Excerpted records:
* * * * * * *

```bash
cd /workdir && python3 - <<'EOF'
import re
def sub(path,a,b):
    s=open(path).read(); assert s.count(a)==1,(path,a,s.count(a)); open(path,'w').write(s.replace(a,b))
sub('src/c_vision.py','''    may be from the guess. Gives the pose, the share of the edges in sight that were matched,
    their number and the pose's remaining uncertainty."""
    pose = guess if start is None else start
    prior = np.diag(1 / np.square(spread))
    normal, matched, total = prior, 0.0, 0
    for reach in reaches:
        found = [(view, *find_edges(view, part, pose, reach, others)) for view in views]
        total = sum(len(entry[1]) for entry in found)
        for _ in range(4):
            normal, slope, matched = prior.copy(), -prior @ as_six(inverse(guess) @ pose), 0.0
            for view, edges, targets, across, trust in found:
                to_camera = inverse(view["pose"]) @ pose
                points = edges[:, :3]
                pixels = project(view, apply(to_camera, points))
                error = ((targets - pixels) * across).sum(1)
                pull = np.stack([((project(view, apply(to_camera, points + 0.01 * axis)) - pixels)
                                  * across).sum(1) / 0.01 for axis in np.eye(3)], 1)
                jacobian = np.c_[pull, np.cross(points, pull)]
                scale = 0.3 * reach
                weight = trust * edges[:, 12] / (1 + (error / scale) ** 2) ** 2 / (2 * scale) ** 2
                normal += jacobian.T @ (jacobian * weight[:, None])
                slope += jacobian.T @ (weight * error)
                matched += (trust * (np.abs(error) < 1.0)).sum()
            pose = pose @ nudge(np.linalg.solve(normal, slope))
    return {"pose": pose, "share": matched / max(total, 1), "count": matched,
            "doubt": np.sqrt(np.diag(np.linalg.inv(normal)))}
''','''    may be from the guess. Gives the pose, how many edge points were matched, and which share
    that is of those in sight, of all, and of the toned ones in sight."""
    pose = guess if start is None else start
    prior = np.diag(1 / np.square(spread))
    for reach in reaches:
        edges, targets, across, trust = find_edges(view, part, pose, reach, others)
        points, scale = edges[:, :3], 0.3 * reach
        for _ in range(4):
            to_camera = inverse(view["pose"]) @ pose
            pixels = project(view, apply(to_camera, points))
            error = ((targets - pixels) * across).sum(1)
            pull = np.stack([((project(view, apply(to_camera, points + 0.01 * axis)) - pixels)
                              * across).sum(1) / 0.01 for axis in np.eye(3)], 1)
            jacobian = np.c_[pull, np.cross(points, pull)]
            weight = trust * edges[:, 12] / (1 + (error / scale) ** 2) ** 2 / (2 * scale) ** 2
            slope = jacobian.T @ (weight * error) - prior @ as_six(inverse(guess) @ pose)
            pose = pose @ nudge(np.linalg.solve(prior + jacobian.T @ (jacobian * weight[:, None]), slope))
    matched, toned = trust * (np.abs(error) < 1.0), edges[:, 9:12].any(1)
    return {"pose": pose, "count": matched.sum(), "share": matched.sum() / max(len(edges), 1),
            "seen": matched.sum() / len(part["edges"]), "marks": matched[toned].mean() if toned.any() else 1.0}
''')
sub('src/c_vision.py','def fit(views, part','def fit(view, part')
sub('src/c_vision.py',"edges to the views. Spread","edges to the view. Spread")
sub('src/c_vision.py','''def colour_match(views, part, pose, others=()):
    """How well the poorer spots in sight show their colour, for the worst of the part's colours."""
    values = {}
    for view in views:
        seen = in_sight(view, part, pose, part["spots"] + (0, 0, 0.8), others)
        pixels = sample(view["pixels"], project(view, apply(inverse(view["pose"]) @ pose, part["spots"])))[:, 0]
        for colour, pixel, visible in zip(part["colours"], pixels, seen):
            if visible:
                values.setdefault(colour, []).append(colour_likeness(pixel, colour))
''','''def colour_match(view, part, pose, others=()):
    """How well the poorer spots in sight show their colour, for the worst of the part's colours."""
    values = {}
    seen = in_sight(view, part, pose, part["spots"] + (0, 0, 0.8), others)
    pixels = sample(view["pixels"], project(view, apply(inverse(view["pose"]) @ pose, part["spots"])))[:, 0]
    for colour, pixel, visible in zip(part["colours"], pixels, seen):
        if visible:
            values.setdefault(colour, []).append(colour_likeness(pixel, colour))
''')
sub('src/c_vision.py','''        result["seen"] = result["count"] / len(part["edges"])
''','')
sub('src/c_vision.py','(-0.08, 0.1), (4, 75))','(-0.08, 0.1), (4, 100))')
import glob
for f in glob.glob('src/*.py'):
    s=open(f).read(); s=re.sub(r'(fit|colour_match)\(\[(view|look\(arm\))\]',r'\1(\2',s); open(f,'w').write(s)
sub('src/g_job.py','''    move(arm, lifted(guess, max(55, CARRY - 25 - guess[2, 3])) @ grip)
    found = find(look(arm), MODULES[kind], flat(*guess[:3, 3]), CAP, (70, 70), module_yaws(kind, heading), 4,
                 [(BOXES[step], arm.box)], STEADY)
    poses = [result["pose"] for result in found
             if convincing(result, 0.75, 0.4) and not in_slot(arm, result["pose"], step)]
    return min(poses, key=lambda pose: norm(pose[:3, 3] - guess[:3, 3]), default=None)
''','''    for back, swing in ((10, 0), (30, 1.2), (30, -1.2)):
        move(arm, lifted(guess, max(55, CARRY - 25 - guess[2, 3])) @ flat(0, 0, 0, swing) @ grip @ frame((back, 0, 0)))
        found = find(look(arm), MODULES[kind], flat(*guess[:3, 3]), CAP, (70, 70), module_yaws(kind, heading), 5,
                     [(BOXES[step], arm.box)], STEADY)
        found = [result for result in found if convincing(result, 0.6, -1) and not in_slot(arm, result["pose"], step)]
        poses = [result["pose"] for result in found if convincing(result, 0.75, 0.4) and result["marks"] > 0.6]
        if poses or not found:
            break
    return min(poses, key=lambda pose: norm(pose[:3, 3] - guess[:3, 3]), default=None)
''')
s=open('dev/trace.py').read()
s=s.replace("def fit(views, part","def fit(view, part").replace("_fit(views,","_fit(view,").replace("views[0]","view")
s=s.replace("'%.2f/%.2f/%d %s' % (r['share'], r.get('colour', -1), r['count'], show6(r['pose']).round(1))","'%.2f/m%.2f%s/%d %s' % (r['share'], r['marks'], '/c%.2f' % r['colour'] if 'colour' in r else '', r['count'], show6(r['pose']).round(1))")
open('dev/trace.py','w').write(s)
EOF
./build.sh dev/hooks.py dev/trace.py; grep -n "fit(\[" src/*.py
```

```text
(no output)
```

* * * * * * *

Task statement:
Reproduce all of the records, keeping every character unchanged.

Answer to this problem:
```bash
cd /workdir && python3 - <<'EOF'
import re
def sub(path,a,b):
    s=open(path).read(); assert s.count(a)==1,(path,a,s.count(a)); open(path,'w').write(s.replace(a,b))
sub('src/c_vision.py','''    may be from the guess. Gives the pose, the share of the edges in sight that were matched,
    their number and the pose's remaining uncertainty."""
    pose = guess if start is None else start
    prior = np.diag(1 / np.square(spread))
    normal, matched, total = prior, 0.0, 0
    for reach in reaches:
        found = [(view, *find_edges(view, part, pose, reach, others)) for view in views]
        total = sum(len(entry[1]) for entry in found)
        for _ in range(4):
            normal, slope, matched = prior.copy(), -prior @ as_six(inverse(guess) @ pose), 0.0
            for view, edges, targets, across, trust in found:
                to_camera = inverse(view["pose"]) @ pose
                points = edges[:, :3]
                pixels = project(view, apply(to_camera, points))
                error = ((targets - pixels) * across).sum(1)
                pull = np.stack([((project(view, apply(to_camera, points + 0.01 * axis)) - pixels)
                                  * across).sum(1) / 0.01 for axis in np.eye(3)], 1)
                jacobian = np.c_[pull, np.cross(points, pull)]
                scale = 0.3 * reach
                weight = trust * edges[:, 12] / (1 + (error / scale) ** 2) ** 2 / (2 * scale) ** 2
                normal += jacobian.T @ (jacobian * weight[:, None])
                slope += jacobian.T @ (weight * error)
                matched += (trust * (np.abs(error) < 1.0)).sum()
            pose = pose @ nudge(np.linalg.solve(normal, slope))
    return {"pose": pose, "share": matched / max(total, 1), "count": matched,
            "doubt": np.sqrt(np.diag(np.linalg.inv(normal)))}
''','''    may be from the guess. Gives the pose, how many edge points were matched, and which share
    that is of those in sight, of all, and of the toned ones in sight."""
    pose = guess if start is None else start
    prior = np.diag(1 / np.square(spread))
    for reach in reaches:
        edges, targets, across, trust = find_edges(view, part, pose, reach, others)
        points, scale = edges[:, :3], 0.3 * reach
        for _ in range(4):
            to_camera = inverse(view["pose"]) @ pose
            pixels = project(view, apply(to_camera, points))
            error = ((targets - pixels) * across).sum(1)
            pull = np.stack([((project(view, apply(to_camera, points + 0.01 * axis)) - pixels)
                              * across).sum(1) / 0.01 for axis in np.eye(3)], 1)
            jacobian = np.c_[pull, np.cross(points, pull)]
            weight = trust * edges[:, 12] / (1 + (error / scale) ** 2) ** 2 / (2 * scale) ** 2
            slope = jacobian.T @ (weight * error) - prior @ as_six(inverse(guess) @ pose)
            pose = pose @ nudge(np.linalg.solve(prior + jacobian.T @ (jacobian * weight[:, None]), slope))
    matched, toned = trust * (np.abs(error) < 1.0), edges[:, 9:12].any(1)
    return {"pose": pose, "count": matched.sum(), "share": matched.sum() / max(len(edges), 1),
            "seen": matched.sum() / len(part["edges"]), "marks": matched[toned].mean() if toned.any() else 1.0}
''')
sub('src/c_vision.py','def fit(views, part','def fit(view, part')
sub('src/c_vision.py',"edges to the views. Spread","edges to the view. Spread")
sub('src/c_vision.py','''def colour_match(views, part, pose, others=()):
    """How well the poorer spots in sight show their colour, for the worst of the part's colours."""
    values = {}
    for view in views:
        seen = in_sight(view, part, pose, part["spots"] + (0, 0, 0.8), others)
        pixels = sample(view["pixels"], project(view, apply(inverse(view["pose"]) @ pose, part["spots"])))[:, 0]
        for colour, pixel, visible in zip(part["colours"], pixels, seen):
            if visible:
                values.setdefault(colour, []).append(colour_likeness(pixel, colour))
''','''def colour_match(view, part, pose, others=()):
    """How well the poorer spots in sight show their colour, for the worst of the part's colours."""
    values = {}
    seen = in_sight(view, part, pose, part["spots"] + (0, 0, 0.8), others)
    pixels = sample(view["pixels"], project(view, apply(inverse(view["pose"]) @ pose, part["spots"])))[:, 0]
    for colour, pixel, visible in zip(part["colours"], pixels, seen):
        if visible:
            values.setdefault(colour, []).append(colour_likeness(pixel, colour))
''')
sub('src/c_vision.py','''        result["seen"] = result["count"] / len(part["edges"])
''','')
sub('src/c_vision.py','(-0.08, 0.1), (4, 75))','(-0.08, 0.1), (4, 100))')
import glob
for f in glob.glob('src/*.py'):
    s=open(f).read(); s=re.sub(r'(fit|colour_match)\(\[(view|look\(arm\))\]',r'\1(\2',s); open(f,'w').write(s)
sub('src/g_job.py','''    move(arm, lifted(guess, max(55, CARRY - 25 - guess[2, 3])) @ grip)
    found = find(look(arm), MODULES[kind], flat(*guess[:3, 3]), CAP, (70, 70), module_yaws(kind, heading), 4,
                 [(BOXES[step], arm.box)], STEADY)
    poses = [result["pose"] for result in found
             if convincing(result, 0.75, 0.4) and not in_slot(arm, result["pose"], step)]
    return min(poses, key=lambda pose: norm(pose[:3, 3] - guess[:3, 3]), default=None)
''','''    for back, swing in ((10, 0), (30, 1.2), (30, -1.2)):
        move(arm, lifted(guess, max(55, CARRY - 25 - guess[2, 3])) @ flat(0, 0, 0, swing) @ grip @ frame((back, 0, 0)))
        found = find(look(arm), MODULES[kind], flat(*guess[:3, 3]), CAP, (70, 70), module_yaws(kind, heading), 5,
                     [(BOXES[step], arm.box)], STEADY)
        found = [result for result in found if convincing(result, 0.6, -1) and not in_slot(arm, result["pose"], step)]
        poses = [result["pose"] for result in found if convincing(result, 0.75, 0.4) and result["marks"] > 0.6]
        if poses or not found:
            break
    return min(poses, key=lambda pose: norm(pose[:3, 3] - guess[:3, 3]), default=None)
''')
s=open('dev/trace.py').read()
s=s.replace("def fit(views, part","def fit(view, part").replace("_fit(views,","_fit(view,").replace("views[0]","view")
s=s.replace("'%.2f/%.2f/%d %s' % (r['share'], r.get('colour', -1), r['count'], show6(r['pose']).round(1))","'%.2f/m%.2f%s/%d %s' % (r['share'], r['marks'], '/c%.2f' % r['colour'] if 'colour' in r else '', r['count'], show6(r['pose']).round(1))")
open('dev/trace.py','w').write(s)
EOF
./build.sh dev/hooks.py dev/trace.py; grep -n "fit(\[" src/*.py
```

```text
(no output)
```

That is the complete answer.